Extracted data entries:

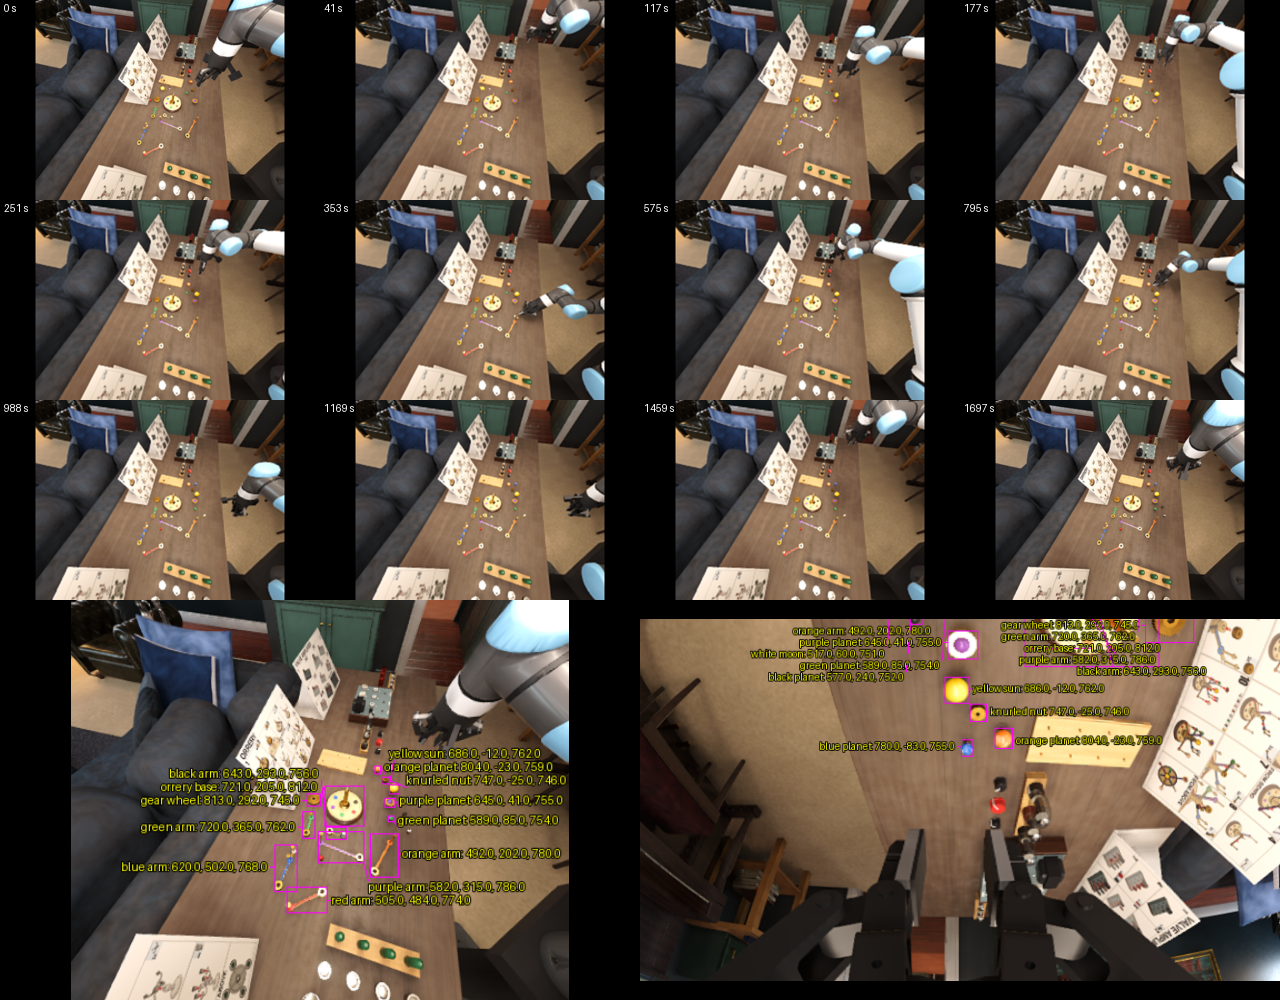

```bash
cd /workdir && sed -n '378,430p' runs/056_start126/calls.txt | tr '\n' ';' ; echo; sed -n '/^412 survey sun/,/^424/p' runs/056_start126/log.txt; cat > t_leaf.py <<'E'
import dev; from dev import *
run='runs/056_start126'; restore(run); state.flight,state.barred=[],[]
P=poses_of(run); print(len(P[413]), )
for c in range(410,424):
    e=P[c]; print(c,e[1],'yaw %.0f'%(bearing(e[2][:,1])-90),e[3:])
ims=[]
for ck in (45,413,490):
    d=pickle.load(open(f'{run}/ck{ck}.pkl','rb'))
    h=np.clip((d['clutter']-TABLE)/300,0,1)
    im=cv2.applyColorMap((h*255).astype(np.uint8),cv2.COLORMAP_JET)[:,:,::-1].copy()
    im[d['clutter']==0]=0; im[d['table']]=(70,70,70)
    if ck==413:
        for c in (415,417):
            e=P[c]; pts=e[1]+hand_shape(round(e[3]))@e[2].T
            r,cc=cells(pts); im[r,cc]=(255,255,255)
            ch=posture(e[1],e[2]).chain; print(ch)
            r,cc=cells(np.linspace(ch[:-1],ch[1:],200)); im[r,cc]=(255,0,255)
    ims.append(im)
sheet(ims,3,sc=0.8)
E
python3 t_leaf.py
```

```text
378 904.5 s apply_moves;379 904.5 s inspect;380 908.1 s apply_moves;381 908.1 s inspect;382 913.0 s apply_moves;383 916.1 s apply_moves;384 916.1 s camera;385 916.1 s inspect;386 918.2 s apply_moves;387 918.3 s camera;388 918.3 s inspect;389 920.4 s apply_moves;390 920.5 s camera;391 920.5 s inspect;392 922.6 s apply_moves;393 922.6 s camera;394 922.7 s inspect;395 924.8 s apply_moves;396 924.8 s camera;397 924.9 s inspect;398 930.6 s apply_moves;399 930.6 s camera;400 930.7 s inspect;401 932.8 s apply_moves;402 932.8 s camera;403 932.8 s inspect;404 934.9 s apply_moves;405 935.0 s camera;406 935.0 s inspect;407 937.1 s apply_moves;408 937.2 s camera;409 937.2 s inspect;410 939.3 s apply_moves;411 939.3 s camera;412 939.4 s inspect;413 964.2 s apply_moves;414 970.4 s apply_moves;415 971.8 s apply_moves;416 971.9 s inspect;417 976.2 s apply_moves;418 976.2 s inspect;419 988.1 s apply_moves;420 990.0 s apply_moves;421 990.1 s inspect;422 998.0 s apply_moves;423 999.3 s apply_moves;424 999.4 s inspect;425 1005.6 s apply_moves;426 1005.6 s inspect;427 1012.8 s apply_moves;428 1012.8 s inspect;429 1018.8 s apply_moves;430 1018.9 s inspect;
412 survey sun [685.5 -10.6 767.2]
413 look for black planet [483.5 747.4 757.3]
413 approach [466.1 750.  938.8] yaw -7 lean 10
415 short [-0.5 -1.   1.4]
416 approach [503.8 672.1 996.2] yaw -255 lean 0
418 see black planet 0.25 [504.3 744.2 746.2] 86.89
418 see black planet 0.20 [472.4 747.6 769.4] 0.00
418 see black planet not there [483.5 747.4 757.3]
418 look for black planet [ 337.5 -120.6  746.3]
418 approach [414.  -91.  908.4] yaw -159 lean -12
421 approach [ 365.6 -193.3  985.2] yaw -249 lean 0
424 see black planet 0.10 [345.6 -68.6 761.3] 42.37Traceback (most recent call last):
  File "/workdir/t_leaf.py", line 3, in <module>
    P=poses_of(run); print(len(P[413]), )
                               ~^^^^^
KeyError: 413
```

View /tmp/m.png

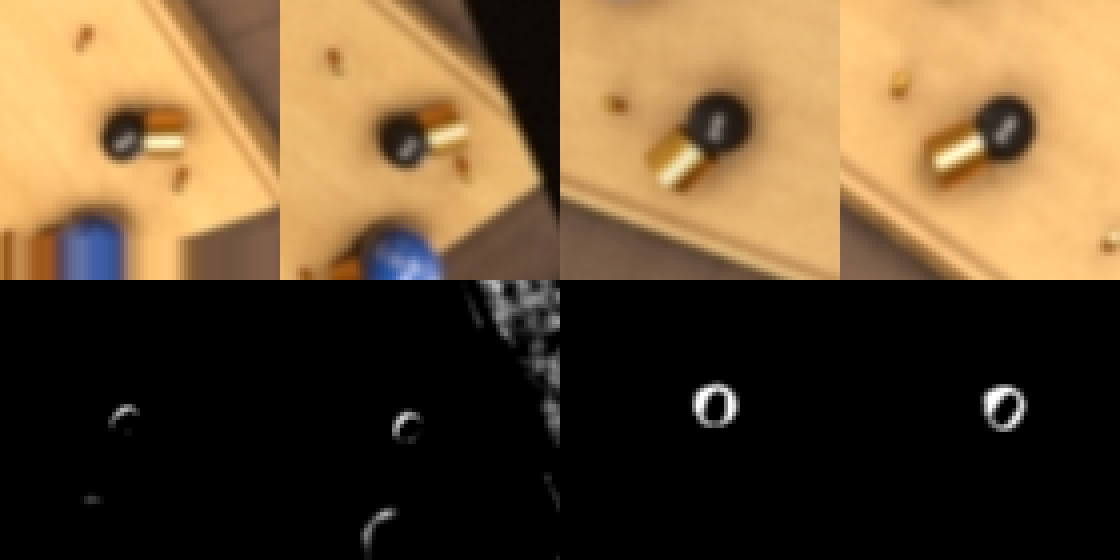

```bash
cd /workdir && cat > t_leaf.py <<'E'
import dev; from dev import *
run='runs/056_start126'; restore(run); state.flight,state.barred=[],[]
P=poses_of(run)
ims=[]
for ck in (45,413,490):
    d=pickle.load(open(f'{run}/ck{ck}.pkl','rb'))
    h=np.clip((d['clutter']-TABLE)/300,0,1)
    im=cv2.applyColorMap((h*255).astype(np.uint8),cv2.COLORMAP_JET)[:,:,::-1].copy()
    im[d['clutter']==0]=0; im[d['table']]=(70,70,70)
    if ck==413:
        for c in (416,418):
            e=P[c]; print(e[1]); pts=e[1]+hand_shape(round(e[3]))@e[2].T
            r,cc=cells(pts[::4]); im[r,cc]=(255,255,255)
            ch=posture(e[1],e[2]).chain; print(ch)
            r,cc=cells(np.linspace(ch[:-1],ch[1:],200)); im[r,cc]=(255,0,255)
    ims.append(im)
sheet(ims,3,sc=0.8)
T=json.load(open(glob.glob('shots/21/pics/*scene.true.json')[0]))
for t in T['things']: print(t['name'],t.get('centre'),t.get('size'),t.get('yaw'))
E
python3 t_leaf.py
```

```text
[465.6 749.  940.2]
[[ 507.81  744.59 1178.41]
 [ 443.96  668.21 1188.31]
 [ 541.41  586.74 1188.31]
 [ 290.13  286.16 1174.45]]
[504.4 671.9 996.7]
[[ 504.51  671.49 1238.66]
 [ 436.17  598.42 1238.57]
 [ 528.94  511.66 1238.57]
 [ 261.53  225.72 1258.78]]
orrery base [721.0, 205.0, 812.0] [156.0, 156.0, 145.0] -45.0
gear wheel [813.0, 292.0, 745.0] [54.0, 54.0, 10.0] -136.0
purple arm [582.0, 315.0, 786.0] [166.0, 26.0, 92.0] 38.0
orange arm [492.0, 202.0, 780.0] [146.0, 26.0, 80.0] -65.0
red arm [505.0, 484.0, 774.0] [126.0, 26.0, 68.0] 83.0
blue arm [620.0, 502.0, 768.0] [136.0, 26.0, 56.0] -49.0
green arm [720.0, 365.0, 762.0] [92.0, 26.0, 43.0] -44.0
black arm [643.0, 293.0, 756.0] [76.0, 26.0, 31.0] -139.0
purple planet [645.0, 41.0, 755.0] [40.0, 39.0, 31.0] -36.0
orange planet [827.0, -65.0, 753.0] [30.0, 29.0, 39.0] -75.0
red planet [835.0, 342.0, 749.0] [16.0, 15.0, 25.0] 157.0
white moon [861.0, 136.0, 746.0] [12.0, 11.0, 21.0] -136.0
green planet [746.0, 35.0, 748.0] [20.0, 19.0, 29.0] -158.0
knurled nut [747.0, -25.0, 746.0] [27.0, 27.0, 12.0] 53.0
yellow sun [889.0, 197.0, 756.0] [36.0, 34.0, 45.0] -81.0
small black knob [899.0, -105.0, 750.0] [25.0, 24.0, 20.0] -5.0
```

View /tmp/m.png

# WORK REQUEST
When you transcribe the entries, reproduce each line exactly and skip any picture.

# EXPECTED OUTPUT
```bash
cd /workdir && sed -n '378,430p' runs/056_start126/calls.txt | tr '\n' ';' ; echo; sed -n '/^412 survey sun/,/^424/p' runs/056_start126/log.txt; cat > t_leaf.py <<'E'
import dev; from dev import *
run='runs/056_start126'; restore(run); state.flight,state.barred=[],[]
P=poses_of(run); print(len(P[413]), )
for c in range(410,424):
    e=P[c]; print(c,e[1],'yaw %.0f'%(bearing(e[2][:,1])-90),e[3:])
ims=[]
for ck in (45,413,490):
    d=pickle.load(open(f'{run}/ck{ck}.pkl','rb'))
    h=np.clip((d['clutter']-TABLE)/300,0,1)
    im=cv2.applyColorMap((h*255).astype(np.uint8),cv2.COLORMAP_JET)[:,:,::-1].copy()
    im[d['clutter']==0]=0; im[d['table']]=(70,70,70)
    if ck==413:
        for c in (415,417):
            e=P[c]; pts=e[1]+hand_shape(round(e[3]))@e[2].T
            r,cc=cells(pts); im[r,cc]=(255,255,255)
            ch=posture(e[1],e[2]).chain; print(ch)
            r,cc=cells(np.linspace(ch[:-1],ch[1:],200)); im[r,cc]=(255,0,255)
    ims.append(im)
sheet(ims,3,sc=0.8)
E
python3 t_leaf.py
```

```text
378 904.5 s apply_moves;379 904.5 s inspect;380 908.1 s apply_moves;381 908.1 s inspect;382 913.0 s apply_moves;383 916.1 s apply_moves;384 916.1 s camera;385 916.1 s inspect;386 918.2 s apply_moves;387 918.3 s camera;388 918.3 s inspect;389 920.4 s apply_moves;390 920.5 s camera;391 920.5 s inspect;392 922.6 s apply_moves;393 922.6 s camera;394 922.7 s inspect;395 924.8 s apply_moves;396 924.8 s camera;397 924.9 s inspect;398 930.6 s apply_moves;399 930.6 s camera;400 930.7 s inspect;401 932.8 s apply_moves;402 932.8 s camera;403 932.8 s inspect;404 934.9 s apply_moves;405 935.0 s camera;406 935.0 s inspect;407 937.1 s apply_moves;408 937.2 s camera;409 937.2 s inspect;410 939.3 s apply_moves;411 939.3 s camera;412 939.4 s inspect;413 964.2 s apply_moves;414 970.4 s apply_moves;415 971.8 s apply_moves;416 971.9 s inspect;417 976.2 s apply_moves;418 976.2 s inspect;419 988.1 s apply_moves;420 990.0 s apply_moves;421 990.1 s inspect;422 998.0 s apply_moves;423 999.3 s apply_moves;424 999.4 s inspect;425 1005.6 s apply_moves;426 1005.6 s inspect;427 1012.8 s apply_moves;428 1012.8 s inspect;429 1018.8 s apply_moves;430 1018.9 s inspect;
412 survey sun [685.5 -10.6 767.2]
413 look for black planet [483.5 747.4 757.3]
413 approach [466.1 750.  938.8] yaw -7 lean 10
415 short [-0.5 -1.   1.4]
416 approach [503.8 672.1 996.2] yaw -255 lean 0
418 see black planet 0.25 [504.3 744.2 746.2] 86.89
418 see black planet 0.20 [472.4 747.6 769.4] 0.00
418 see black planet not there [483.5 747.4 757.3]
418 look for black planet [ 337.5 -120.6  746.3]
418 approach [414.  -91.  908.4] yaw -159 lean -12
421 approach [ 365.6 -193.3  985.2] yaw -249 lean 0
424 see black planet 0.10 [345.6 -68.6 761.3] 42.37Traceback (most recent call last):
  File "/workdir/t_leaf.py", line 3, in <module>
    P=poses_of(run); print(len(P[413]), )
                               ~^^^^^
KeyError: 413
```

View /tmp/m.png


```bash
cd /workdir && cat > t_leaf.py <<'E'
import dev; from dev import *
run='runs/056_start126'; restore(run); state.flight,state.barred=[],[]
P=poses_of(run)
ims=[]
for ck in (45,413,490):
    d=pickle.load(open(f'{run}/ck{ck}.pkl','rb'))
    h=np.clip((d['clutter']-TABLE)/300,0,1)
    im=cv2.applyColorMap((h*255).astype(np.uint8),cv2.COLORMAP_JET)[:,:,::-1].copy()
    im[d['clutter']==0]=0; im[d['table']]=(70,70,70)
    if ck==413:
        for c in (416,418):
            e=P[c]; print(e[1]); pts=e[1]+hand_shape(round(e[3]))@e[2].T
            r,cc=cells(pts[::4]); im[r,cc]=(255,255,255)
            ch=posture(e[1],e[2]).chain; print(ch)
            r,cc=cells(np.linspace(ch[:-1],ch[1:],200)); im[r,cc]=(255,0,255)
    ims.append(im)
sheet(ims,3,sc=0.8)
T=json.load(open(glob.glob('shots/21/pics/*scene.true.json')[0]))
for t in T['things']: print(t['name'],t.get('centre'),t.get('size'),t.get('yaw'))
E
python3 t_leaf.py
```

```text
[465.6 749.  940.2]
[[ 507.81  744.59 1178.41]
 [ 443.96  668.21 1188.31]
 [ 541.41  586.74 1188.31]
 [ 290.13  286.16 1174.45]]
[504.4 671.9 996.7]
[[ 504.51  671.49 1238.66]
 [ 436.17  598.42 1238.57]
 [ 528.94  511.66 1238.57]
 [ 261.53  225.72 1258.78]]
orrery base [721.0, 205.0, 812.0] [156.0, 156.0, 145.0] -45.0
gear wheel [813.0, 292.0, 745.0] [54.0, 54.0, 10.0] -136.0
purple arm [582.0, 315.0, 786.0] [166.0, 26.0, 92.0] 38.0
orange arm [492.0, 202.0, 780.0] [146.0, 26.0, 80.0] -65.0
red arm [505.0, 484.0, 774.0] [126.0, 26.0, 68.0] 83.0
blue arm [620.0, 502.0, 768.0] [136.0, 26.0, 56.0] -49.0
green arm [720.0, 365.0, 762.0] [92.0, 26.0, 43.0] -44.0
black arm [643.0, 293.0, 756.0] [76.0, 26.0, 31.0] -139.0
purple planet [645.0, 41.0, 755.0] [40.0, 39.0, 31.0] -36.0
orange planet [827.0, -65.0, 753.0] [30.0, 29.0, 39.0] -75.0
red planet [835.0, 342.0, 749.0] [16.0, 15.0, 25.0] 157.0
white moon [861.0, 136.0, 746.0] [12.0, 11.0, 21.0] -136.0
green planet [746.0, 35.0, 748.0] [20.0, 19.0, 29.0] -158.0
knurled nut [747.0, -25.0, 746.0] [27.0, 27.0, 12.0] 53.0
yellow sun [889.0, 197.0, 756.0] [36.0, 34.0, 45.0] -81.0
small black knob [899.0, -105.0, 750.0] [25.0, 24.0, 20.0] -5.0
```

View /tmp/m.png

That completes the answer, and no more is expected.